Idiom: gnomes of Zurich: little gnomes sitting over ticker tapes in Zurich (antedating 1956 March 7)

Garson O'Toole adsgarsonotoole at GMAIL.COM
Thu Jan 28 18:47:27 UTC 2010


In the Harry Potter book series the bankers at Gringotts are goblins.
However, before J. K. Rowling was born the bankers in Zurich were
called gnomes. The Oxford English Dictionary recorded this colloquial
denotation with a first cite in the New Statesman in 1964.

(OED 1989) gnome (superscript 2) 1. c. colloq. An international
financier or banker, spec. one who is Swiss; esp. in phr. the gnomes
of Zurich.

The Oxford Dictionary of Idioms (2005 edition) gives an earlier
citation for "gnomes of Zurich". "This phrase stems from a remark by
the British politician Harold Wilson in a speech in 1956: 'all the
little gnomes in Zurich … about whom we keep hearing'." The Oxford
Dictionary of Phrase and Fable points to the same speech.

Where did Harold Wilson acquire this phrase, or did he craft it
himself? The Hansard database of the Houses of Parliament is now
searchable online. It contains a speech by Harold Wilson on 1956
November 12 that matches the text fragments given in the Oxford
Dictionary of Idioms.

But several months before this the database contains a speech by Lord
Harold Balfour that uses the phrase "little gnomes sitting over ticker
tapes in Zurich". Balfour states that the phrase is from a journalist
at the Manchester Guardian.

Citation: 1956 March 7, Lord Harold Balfour of Burleigh, Lords
Sitting, The Economic Situation, Hansard Database.

A noble Lord opposite shakes his head. Let me refer him to the
Manchester Guardian of to-day. This is a quotation from the financial
correspondent of the Manchester Guardian, which says: A curiously
unequal struggle is going on in the exchange market. On the one side
are foreign speculators, a small but extremely powerful band of
European financial interests. These are the little gnomes sitting over
ticker tapes in Zurich.'…The little gnomes" - noble Lords on this side
of the House will be interested to hear this - are men of extremely
conservative opinion.

http://bit.ly/d7Bf9i

Someone with access to an archive containing the Manchester Guardian
(now The Guardian) could check financial articles on 1956 March 7 to
try and find the quote to which Balfour refers. Maybe the financial
correspondent of the newspaper created this idiom, or perhaps the
paper has earlier references to gnomes in Zurich.

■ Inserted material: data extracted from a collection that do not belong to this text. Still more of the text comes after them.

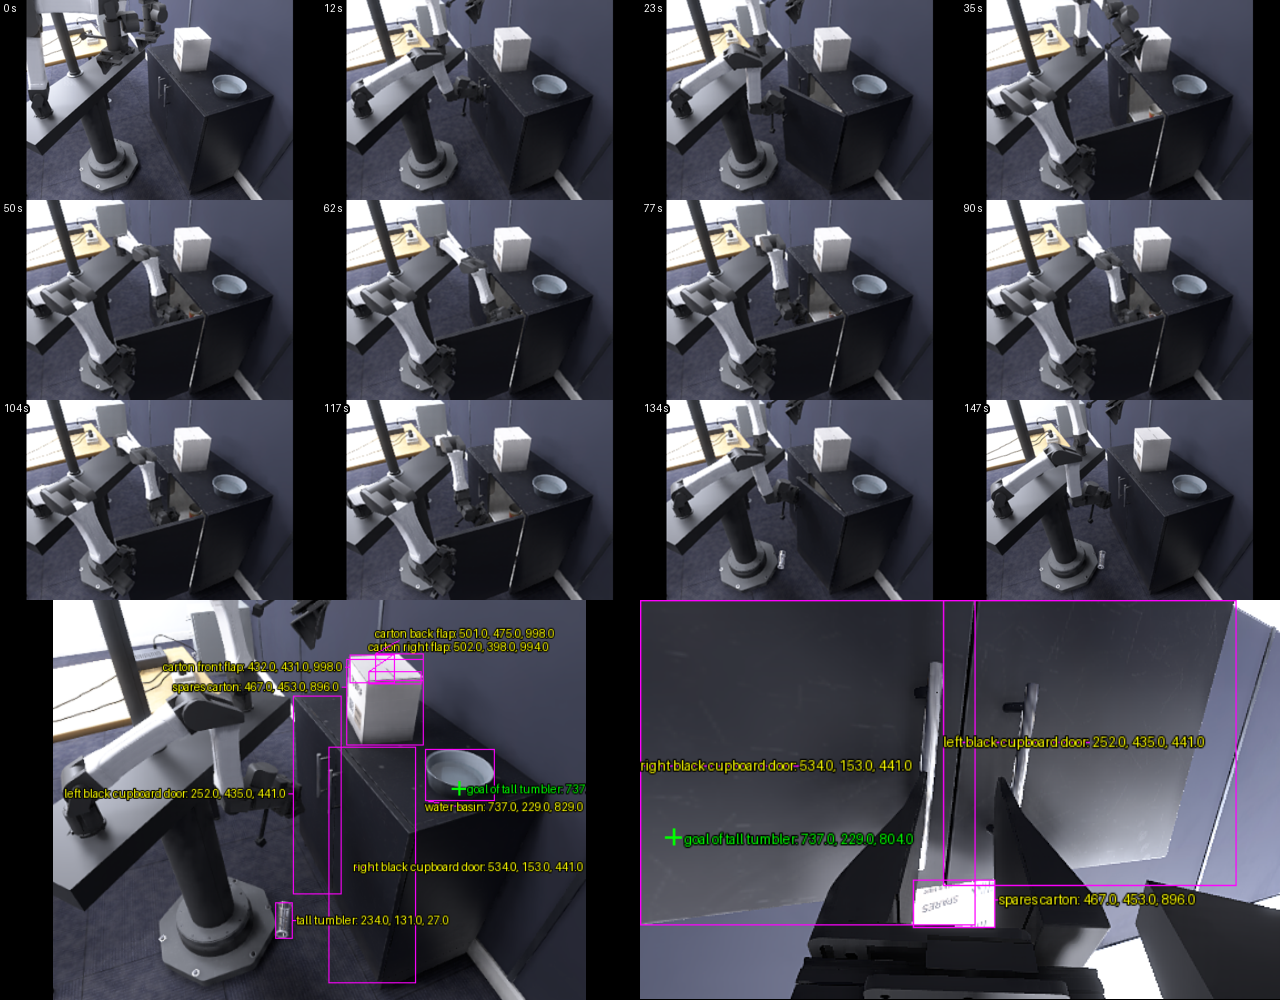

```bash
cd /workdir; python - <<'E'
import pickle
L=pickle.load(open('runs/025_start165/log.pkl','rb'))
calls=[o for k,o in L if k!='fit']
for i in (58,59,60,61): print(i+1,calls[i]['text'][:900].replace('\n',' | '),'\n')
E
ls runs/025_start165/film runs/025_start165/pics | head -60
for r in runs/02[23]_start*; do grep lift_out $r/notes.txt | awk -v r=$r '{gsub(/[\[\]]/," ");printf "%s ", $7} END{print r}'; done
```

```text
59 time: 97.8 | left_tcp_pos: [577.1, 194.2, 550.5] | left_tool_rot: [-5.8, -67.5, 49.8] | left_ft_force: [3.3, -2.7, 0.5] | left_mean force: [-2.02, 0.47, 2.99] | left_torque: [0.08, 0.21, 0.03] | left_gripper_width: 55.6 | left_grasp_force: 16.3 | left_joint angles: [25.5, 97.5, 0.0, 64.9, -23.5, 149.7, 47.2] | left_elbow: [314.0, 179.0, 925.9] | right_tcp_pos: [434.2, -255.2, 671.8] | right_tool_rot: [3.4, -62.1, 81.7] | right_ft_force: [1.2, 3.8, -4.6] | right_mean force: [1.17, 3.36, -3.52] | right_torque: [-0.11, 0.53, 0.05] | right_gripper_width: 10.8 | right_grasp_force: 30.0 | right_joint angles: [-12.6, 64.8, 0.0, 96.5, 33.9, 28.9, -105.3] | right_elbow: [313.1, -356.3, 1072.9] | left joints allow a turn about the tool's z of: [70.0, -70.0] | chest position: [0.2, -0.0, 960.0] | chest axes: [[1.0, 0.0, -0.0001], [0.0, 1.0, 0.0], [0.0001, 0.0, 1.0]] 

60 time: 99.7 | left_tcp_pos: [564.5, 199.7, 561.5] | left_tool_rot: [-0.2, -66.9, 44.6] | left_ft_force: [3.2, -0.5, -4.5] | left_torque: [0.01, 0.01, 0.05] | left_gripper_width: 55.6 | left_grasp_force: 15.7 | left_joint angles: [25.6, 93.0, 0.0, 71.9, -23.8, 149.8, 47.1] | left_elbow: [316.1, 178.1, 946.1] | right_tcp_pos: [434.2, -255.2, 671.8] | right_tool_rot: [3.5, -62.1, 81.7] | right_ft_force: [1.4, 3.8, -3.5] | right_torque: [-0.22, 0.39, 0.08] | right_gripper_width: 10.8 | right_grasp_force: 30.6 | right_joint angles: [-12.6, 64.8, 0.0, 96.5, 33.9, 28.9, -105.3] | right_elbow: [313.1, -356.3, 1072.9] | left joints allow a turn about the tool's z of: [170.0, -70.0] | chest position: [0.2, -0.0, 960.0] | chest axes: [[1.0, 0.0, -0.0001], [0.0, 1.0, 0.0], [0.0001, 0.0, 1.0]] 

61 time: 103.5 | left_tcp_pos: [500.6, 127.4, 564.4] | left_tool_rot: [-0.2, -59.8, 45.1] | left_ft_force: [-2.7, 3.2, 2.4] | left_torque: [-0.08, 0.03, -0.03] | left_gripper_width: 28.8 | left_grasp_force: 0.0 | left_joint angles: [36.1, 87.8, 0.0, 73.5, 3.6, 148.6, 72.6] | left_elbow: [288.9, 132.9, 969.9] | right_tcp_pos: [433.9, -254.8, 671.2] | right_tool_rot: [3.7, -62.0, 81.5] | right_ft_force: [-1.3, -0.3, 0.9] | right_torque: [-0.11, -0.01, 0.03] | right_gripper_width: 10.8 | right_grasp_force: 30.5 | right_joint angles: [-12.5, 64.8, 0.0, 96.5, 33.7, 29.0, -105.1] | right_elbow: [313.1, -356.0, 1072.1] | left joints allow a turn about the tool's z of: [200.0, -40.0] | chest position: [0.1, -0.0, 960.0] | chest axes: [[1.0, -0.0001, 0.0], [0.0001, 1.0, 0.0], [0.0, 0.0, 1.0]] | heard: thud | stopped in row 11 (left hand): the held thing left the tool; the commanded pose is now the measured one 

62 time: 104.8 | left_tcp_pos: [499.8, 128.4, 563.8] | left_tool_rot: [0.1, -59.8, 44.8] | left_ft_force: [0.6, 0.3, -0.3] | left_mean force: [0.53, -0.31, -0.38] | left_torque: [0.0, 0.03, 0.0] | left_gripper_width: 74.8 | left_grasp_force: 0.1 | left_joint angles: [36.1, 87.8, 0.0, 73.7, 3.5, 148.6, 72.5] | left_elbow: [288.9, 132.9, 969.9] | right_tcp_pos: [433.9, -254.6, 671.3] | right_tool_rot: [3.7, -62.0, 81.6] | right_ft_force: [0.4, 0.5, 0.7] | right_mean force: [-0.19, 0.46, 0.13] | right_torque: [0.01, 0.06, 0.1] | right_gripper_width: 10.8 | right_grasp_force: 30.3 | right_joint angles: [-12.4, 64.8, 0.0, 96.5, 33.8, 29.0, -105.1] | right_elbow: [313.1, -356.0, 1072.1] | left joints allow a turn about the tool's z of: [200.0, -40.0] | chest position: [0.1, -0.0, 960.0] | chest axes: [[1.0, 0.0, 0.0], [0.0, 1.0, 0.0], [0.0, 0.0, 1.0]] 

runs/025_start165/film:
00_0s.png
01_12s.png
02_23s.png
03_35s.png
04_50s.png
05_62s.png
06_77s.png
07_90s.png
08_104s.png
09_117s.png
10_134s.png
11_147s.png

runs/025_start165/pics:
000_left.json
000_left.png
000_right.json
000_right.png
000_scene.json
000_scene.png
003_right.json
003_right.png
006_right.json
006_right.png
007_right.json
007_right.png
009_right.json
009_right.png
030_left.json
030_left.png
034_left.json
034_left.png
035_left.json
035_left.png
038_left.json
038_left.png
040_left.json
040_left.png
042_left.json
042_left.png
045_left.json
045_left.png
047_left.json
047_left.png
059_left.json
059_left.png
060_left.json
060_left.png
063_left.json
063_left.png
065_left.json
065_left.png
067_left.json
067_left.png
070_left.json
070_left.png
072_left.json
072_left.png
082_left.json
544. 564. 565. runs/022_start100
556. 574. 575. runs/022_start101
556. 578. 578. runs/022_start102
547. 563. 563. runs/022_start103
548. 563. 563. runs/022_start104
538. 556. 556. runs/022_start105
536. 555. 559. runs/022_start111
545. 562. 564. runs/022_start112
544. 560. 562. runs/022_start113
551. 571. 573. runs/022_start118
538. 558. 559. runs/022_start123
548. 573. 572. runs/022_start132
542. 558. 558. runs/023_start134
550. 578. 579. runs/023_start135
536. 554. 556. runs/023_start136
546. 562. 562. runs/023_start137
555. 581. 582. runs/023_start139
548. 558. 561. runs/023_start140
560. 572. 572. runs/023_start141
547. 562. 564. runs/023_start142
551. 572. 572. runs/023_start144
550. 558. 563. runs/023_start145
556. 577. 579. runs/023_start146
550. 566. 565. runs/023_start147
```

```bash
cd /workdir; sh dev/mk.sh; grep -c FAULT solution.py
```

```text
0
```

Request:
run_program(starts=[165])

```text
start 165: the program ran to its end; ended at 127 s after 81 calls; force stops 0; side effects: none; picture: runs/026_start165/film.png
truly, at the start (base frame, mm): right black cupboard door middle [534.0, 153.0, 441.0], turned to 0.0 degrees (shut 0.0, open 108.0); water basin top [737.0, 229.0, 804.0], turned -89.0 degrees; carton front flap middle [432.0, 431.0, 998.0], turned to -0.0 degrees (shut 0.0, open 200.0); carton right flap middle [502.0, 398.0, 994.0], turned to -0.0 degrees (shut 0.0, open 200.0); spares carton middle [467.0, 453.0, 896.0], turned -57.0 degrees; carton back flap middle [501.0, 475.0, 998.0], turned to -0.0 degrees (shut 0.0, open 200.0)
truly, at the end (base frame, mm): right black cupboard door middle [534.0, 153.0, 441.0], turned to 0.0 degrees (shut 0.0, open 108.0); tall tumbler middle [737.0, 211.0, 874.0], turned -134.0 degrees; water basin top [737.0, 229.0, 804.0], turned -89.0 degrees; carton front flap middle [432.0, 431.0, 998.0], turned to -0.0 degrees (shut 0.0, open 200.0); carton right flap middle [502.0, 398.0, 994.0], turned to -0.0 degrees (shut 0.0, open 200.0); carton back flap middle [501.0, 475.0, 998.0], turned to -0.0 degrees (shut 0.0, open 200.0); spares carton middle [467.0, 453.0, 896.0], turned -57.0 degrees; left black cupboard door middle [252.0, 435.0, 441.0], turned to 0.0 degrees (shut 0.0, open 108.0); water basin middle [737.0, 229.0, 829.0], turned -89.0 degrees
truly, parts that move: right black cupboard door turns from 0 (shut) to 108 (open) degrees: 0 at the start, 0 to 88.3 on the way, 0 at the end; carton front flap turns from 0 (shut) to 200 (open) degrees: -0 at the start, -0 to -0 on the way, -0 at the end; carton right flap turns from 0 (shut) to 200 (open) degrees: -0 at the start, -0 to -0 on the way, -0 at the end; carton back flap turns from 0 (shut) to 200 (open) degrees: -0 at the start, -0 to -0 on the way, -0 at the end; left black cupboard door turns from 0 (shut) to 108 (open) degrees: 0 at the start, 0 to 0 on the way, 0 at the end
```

The OED says that gnomes are "fabled to inhabit the interior of the
earth and to be the guardians of its treasures". The first cite is to
Alexander Pope in 1712-1714. (There might be an antedating in a 1711
text A history of the ridiculous extravagancies of Monsieur Oufle.) So
it is understandable that a connection was established between gnomes
and banking. But I could not find earlier cites for gnomes in Zurich
acting as currency traders or bankers.